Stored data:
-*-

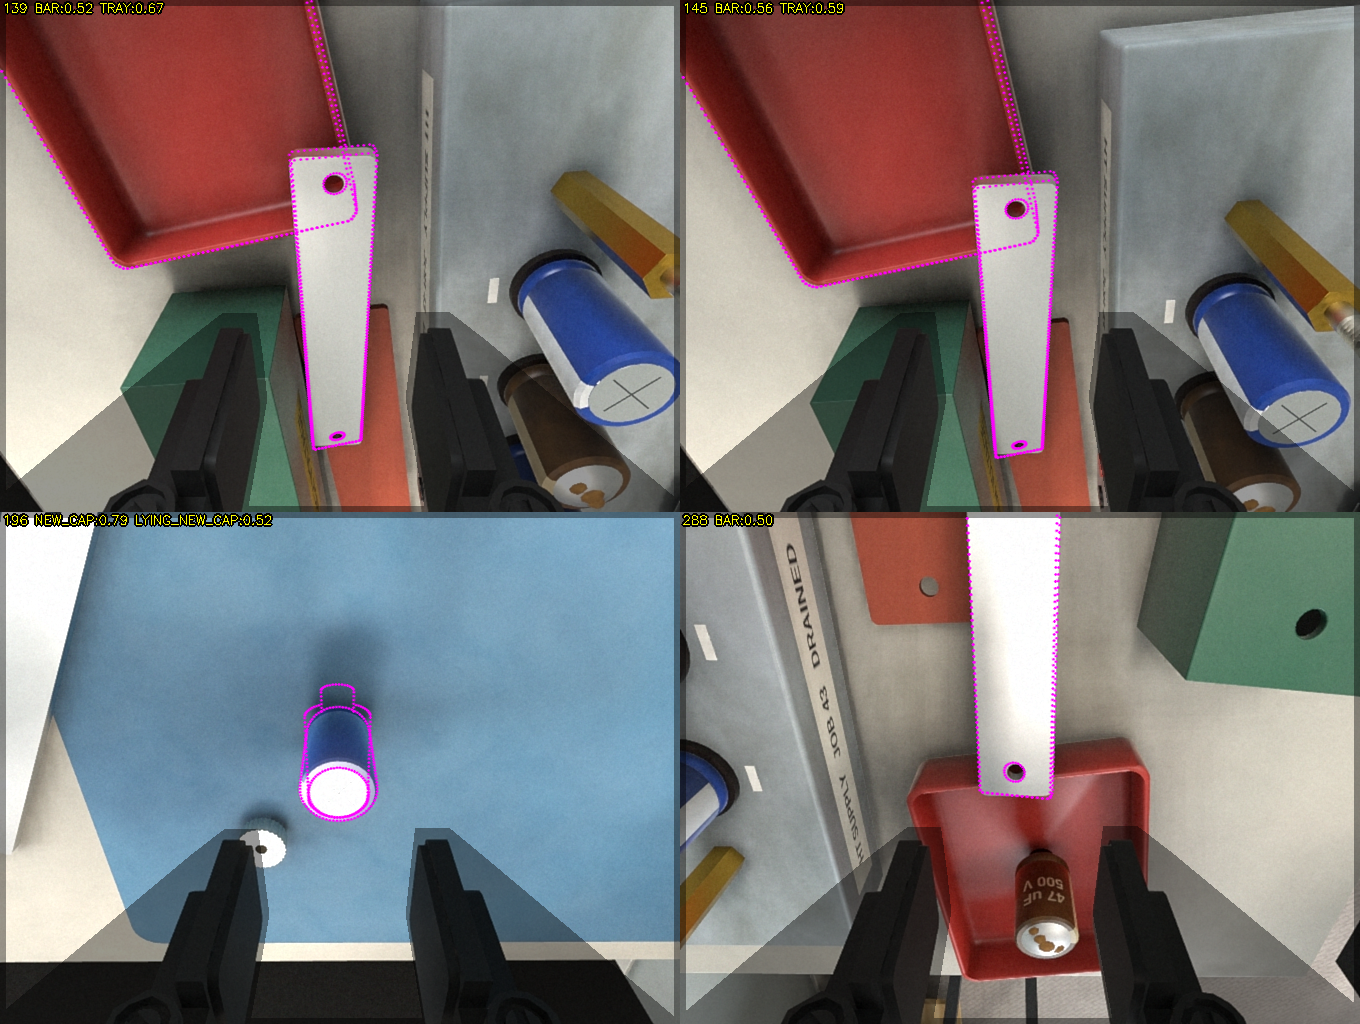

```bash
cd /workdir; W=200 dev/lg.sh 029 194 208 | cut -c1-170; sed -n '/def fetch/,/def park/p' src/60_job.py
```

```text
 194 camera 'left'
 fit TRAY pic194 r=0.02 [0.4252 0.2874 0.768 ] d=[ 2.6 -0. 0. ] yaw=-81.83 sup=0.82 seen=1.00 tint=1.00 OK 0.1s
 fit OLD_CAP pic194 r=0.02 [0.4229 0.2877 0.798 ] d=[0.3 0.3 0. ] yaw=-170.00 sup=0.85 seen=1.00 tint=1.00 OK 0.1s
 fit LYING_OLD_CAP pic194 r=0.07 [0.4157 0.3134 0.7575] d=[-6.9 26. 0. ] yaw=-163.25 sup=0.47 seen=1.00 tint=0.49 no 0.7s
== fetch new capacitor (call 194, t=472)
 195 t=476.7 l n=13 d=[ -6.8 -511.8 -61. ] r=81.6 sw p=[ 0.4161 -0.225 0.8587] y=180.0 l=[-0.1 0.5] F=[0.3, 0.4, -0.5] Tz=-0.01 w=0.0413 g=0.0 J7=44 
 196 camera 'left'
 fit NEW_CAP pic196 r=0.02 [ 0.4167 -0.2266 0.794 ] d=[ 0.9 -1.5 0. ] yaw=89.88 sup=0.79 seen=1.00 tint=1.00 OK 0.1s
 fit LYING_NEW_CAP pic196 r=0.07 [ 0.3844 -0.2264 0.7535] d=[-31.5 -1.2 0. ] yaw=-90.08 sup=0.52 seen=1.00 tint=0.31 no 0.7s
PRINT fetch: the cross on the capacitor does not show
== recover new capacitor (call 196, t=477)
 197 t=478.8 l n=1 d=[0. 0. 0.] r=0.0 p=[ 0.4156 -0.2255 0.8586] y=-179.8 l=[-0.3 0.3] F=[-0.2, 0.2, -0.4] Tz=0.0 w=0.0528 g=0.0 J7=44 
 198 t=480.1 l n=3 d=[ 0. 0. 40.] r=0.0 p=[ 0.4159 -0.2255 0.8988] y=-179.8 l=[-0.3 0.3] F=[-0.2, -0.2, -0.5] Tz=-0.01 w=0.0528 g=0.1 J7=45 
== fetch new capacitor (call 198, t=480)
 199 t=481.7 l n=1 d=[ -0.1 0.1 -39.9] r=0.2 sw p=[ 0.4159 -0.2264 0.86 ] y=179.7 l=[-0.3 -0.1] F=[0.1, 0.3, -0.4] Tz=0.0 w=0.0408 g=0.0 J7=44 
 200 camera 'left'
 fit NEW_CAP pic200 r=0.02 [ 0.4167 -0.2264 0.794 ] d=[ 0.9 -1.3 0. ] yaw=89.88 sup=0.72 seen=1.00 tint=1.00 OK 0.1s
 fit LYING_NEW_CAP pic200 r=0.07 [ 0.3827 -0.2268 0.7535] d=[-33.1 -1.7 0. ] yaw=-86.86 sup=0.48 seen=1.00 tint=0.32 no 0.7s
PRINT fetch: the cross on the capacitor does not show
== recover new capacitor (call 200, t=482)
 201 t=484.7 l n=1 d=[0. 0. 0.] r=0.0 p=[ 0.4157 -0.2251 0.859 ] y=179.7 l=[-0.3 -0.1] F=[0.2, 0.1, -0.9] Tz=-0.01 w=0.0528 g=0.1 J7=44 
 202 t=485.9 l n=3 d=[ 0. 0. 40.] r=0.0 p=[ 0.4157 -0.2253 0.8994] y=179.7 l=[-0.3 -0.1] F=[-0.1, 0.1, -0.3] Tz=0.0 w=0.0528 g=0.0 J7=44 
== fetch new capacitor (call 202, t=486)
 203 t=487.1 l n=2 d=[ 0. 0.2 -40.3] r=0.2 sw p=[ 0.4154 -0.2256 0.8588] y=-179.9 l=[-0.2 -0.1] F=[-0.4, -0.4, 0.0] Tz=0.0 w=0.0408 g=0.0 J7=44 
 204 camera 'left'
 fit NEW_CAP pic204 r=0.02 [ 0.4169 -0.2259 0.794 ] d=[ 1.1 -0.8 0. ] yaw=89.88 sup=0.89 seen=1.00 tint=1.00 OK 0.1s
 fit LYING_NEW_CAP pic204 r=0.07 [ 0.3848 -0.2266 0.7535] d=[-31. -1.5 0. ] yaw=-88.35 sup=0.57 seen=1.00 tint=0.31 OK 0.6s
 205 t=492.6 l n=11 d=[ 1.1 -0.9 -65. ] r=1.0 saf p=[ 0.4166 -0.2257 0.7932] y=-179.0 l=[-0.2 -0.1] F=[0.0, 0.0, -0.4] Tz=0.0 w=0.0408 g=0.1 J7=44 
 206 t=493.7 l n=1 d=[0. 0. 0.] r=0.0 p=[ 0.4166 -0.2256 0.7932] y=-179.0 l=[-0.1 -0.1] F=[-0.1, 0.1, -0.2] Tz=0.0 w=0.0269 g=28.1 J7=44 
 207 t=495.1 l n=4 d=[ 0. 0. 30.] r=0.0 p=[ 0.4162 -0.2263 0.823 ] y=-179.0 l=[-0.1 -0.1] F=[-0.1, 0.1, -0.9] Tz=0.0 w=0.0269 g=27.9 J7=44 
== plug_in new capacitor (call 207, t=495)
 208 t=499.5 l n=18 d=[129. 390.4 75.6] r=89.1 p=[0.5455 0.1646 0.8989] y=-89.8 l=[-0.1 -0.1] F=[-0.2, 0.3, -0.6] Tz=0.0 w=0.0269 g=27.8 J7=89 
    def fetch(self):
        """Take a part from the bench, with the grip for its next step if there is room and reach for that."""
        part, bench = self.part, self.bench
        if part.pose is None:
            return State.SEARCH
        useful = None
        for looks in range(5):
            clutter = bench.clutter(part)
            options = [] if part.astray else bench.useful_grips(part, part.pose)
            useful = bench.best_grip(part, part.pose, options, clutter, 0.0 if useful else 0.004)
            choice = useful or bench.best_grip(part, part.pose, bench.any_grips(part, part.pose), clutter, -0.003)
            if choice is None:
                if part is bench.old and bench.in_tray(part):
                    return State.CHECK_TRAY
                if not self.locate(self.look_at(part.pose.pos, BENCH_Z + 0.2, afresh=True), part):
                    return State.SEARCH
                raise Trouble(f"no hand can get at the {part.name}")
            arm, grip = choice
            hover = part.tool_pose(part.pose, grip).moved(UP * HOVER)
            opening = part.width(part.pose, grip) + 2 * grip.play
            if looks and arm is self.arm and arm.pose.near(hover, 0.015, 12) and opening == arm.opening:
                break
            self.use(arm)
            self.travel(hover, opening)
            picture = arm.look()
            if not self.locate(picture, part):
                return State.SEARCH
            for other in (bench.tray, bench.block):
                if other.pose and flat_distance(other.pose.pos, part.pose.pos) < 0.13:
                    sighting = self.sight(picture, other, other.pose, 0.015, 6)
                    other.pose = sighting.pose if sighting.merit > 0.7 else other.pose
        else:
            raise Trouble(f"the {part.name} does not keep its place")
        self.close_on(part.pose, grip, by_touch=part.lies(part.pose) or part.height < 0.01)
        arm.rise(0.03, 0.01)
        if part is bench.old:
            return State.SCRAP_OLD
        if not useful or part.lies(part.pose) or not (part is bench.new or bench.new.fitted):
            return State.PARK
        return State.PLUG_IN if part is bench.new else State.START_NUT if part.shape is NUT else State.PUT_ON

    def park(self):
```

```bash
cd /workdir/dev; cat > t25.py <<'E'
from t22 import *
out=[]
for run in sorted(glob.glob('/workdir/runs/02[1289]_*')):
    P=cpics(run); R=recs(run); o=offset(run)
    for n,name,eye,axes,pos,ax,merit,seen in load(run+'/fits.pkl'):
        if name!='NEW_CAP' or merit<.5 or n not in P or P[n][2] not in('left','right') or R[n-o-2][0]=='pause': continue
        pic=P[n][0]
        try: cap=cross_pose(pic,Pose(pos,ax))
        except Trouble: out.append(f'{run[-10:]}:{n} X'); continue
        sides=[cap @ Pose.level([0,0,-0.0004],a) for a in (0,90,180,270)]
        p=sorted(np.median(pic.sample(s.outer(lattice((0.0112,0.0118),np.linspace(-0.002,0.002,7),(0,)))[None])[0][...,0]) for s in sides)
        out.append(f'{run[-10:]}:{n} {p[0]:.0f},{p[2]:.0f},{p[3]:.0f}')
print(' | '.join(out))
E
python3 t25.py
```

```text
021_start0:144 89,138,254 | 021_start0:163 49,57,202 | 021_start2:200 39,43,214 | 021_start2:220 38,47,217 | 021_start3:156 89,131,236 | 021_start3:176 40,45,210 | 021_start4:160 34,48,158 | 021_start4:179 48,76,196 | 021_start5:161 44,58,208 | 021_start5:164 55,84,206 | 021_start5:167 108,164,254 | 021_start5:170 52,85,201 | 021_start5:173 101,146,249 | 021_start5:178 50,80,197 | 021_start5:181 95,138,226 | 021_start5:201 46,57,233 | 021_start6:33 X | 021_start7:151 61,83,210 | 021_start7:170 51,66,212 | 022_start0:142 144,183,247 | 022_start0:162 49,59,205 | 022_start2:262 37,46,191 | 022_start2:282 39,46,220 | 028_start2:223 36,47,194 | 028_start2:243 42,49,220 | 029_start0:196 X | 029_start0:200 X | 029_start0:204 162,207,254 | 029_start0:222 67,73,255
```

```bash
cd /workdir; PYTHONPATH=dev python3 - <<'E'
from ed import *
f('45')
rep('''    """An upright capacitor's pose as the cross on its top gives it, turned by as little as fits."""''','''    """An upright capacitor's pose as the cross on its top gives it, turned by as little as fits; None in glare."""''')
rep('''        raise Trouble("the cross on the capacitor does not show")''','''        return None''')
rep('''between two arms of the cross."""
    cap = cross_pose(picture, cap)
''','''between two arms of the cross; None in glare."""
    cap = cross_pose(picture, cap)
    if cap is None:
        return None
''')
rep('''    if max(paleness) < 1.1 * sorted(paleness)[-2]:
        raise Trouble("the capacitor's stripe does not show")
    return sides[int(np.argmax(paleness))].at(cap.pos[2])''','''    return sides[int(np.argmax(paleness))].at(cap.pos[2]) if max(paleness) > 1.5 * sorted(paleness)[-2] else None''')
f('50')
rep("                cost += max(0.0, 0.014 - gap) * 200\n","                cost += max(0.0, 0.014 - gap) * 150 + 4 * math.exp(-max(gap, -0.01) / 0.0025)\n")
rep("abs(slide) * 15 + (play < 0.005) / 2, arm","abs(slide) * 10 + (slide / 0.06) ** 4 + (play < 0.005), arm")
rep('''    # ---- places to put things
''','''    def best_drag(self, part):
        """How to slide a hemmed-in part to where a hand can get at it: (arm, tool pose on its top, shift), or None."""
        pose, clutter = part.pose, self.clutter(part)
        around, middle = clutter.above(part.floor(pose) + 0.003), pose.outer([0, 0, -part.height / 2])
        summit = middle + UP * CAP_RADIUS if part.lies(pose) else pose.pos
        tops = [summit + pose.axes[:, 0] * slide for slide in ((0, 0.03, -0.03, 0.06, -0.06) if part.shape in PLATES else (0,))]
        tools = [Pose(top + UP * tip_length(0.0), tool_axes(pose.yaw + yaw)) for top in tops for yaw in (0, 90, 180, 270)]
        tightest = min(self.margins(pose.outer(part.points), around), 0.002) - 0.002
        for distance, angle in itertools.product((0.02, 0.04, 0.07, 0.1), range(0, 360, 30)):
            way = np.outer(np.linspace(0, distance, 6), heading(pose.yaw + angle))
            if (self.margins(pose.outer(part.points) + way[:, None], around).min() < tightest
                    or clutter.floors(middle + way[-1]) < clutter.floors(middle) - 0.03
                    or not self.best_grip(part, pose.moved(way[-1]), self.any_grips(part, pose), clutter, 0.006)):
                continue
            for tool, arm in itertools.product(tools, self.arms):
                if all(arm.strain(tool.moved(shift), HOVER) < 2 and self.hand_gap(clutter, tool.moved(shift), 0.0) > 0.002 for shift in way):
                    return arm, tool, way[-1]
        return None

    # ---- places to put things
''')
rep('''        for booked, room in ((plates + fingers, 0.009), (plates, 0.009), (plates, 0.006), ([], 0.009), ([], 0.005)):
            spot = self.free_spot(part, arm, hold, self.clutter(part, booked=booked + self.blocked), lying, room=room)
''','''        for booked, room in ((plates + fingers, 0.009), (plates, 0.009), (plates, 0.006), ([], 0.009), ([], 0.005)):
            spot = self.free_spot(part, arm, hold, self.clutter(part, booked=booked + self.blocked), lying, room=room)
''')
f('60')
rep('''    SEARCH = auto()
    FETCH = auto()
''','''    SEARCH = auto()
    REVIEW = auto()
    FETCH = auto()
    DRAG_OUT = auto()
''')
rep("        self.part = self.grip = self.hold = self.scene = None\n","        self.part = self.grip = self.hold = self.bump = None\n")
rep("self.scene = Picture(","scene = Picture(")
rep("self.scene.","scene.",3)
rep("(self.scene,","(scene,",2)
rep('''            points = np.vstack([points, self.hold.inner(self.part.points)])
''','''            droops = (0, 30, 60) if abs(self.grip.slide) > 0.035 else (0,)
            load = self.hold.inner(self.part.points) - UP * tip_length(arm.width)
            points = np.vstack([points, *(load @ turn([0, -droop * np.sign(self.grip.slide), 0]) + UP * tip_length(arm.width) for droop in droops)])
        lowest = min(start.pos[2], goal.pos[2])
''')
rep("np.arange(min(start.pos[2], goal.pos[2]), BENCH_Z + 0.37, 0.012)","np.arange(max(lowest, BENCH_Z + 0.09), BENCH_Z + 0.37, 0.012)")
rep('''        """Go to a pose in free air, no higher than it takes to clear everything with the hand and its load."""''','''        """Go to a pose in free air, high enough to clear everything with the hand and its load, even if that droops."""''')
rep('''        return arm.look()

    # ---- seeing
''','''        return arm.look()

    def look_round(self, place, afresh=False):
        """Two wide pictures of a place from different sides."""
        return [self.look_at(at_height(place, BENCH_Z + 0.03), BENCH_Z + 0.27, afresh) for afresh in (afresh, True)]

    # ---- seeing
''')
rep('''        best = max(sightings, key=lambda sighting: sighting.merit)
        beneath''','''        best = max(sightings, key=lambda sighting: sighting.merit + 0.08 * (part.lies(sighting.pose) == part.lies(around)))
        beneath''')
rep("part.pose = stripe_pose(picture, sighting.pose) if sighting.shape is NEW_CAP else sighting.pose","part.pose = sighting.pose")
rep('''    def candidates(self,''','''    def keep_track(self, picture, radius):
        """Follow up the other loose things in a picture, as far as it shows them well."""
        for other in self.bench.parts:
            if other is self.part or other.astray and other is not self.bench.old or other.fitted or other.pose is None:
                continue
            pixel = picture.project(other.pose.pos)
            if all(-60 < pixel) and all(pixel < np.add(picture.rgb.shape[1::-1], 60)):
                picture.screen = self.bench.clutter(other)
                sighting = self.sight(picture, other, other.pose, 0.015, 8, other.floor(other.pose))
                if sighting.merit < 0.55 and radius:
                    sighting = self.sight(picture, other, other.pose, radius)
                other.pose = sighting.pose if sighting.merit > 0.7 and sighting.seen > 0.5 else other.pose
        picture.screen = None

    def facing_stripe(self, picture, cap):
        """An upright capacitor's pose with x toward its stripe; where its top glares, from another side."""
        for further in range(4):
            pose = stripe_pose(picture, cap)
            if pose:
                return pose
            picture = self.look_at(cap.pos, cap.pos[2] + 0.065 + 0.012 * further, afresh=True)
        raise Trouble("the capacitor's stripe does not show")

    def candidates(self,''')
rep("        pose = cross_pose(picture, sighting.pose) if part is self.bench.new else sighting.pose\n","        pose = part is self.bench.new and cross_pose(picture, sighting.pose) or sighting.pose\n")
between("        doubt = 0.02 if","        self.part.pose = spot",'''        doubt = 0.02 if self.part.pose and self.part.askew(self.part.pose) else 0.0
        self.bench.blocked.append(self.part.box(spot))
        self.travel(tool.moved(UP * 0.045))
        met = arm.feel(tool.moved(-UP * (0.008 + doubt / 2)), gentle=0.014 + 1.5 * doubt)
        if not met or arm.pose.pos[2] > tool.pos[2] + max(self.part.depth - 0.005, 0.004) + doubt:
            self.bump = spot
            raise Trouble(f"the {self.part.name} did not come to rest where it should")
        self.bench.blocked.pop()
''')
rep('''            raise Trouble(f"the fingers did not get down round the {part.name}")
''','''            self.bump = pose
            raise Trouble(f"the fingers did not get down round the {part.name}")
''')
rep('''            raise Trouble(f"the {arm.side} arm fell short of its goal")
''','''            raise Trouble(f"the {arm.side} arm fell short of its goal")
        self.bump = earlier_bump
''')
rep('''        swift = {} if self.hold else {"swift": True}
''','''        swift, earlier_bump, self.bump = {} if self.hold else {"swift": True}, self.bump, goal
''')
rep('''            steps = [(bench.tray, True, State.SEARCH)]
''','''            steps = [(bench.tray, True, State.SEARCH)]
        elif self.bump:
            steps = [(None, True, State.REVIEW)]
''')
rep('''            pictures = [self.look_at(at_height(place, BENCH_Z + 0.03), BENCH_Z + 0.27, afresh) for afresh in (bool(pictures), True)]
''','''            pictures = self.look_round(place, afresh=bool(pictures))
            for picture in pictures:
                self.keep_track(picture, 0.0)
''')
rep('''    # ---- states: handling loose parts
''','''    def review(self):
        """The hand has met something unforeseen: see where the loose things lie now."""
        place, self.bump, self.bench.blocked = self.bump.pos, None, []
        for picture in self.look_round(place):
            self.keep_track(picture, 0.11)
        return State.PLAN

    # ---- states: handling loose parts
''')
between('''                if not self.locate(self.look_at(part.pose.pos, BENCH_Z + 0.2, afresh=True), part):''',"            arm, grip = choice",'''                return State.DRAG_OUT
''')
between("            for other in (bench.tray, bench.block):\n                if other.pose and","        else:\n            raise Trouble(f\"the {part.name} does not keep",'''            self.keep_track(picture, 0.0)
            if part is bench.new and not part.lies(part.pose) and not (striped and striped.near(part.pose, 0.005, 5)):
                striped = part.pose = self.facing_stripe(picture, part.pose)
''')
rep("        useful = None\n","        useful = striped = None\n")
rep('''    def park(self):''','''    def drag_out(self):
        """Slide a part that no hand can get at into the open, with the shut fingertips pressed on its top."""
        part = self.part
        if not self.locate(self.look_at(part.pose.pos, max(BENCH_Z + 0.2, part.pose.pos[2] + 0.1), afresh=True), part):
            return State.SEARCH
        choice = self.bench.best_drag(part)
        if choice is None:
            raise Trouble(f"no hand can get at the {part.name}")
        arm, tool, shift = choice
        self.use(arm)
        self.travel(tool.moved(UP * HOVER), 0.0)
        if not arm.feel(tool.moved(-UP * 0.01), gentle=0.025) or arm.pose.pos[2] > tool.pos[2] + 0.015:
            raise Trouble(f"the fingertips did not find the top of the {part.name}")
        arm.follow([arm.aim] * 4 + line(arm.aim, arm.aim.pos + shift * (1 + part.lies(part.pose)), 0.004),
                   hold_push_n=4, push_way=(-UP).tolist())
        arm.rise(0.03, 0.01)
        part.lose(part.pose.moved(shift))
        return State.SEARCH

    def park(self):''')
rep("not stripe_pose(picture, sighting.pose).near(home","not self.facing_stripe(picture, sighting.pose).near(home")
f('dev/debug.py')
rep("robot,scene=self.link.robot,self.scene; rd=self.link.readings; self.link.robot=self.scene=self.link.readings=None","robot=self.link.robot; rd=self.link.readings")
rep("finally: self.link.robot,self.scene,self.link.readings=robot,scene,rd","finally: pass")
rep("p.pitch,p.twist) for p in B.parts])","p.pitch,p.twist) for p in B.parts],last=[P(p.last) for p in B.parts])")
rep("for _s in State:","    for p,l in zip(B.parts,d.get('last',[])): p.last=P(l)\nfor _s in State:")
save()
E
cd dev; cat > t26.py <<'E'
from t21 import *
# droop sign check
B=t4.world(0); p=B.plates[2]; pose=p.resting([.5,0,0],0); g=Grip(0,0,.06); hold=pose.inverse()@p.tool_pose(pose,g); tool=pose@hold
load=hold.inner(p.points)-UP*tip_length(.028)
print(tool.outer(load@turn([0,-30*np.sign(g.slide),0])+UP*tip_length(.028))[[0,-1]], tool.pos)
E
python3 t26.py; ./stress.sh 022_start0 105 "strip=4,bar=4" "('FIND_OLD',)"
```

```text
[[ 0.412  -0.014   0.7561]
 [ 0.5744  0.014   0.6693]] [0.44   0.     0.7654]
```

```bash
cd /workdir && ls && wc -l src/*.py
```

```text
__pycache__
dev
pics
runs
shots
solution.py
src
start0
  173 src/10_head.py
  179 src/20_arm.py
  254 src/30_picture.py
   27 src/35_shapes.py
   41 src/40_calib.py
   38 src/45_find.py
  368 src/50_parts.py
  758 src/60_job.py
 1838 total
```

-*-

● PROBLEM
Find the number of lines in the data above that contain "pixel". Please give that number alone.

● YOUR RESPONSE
2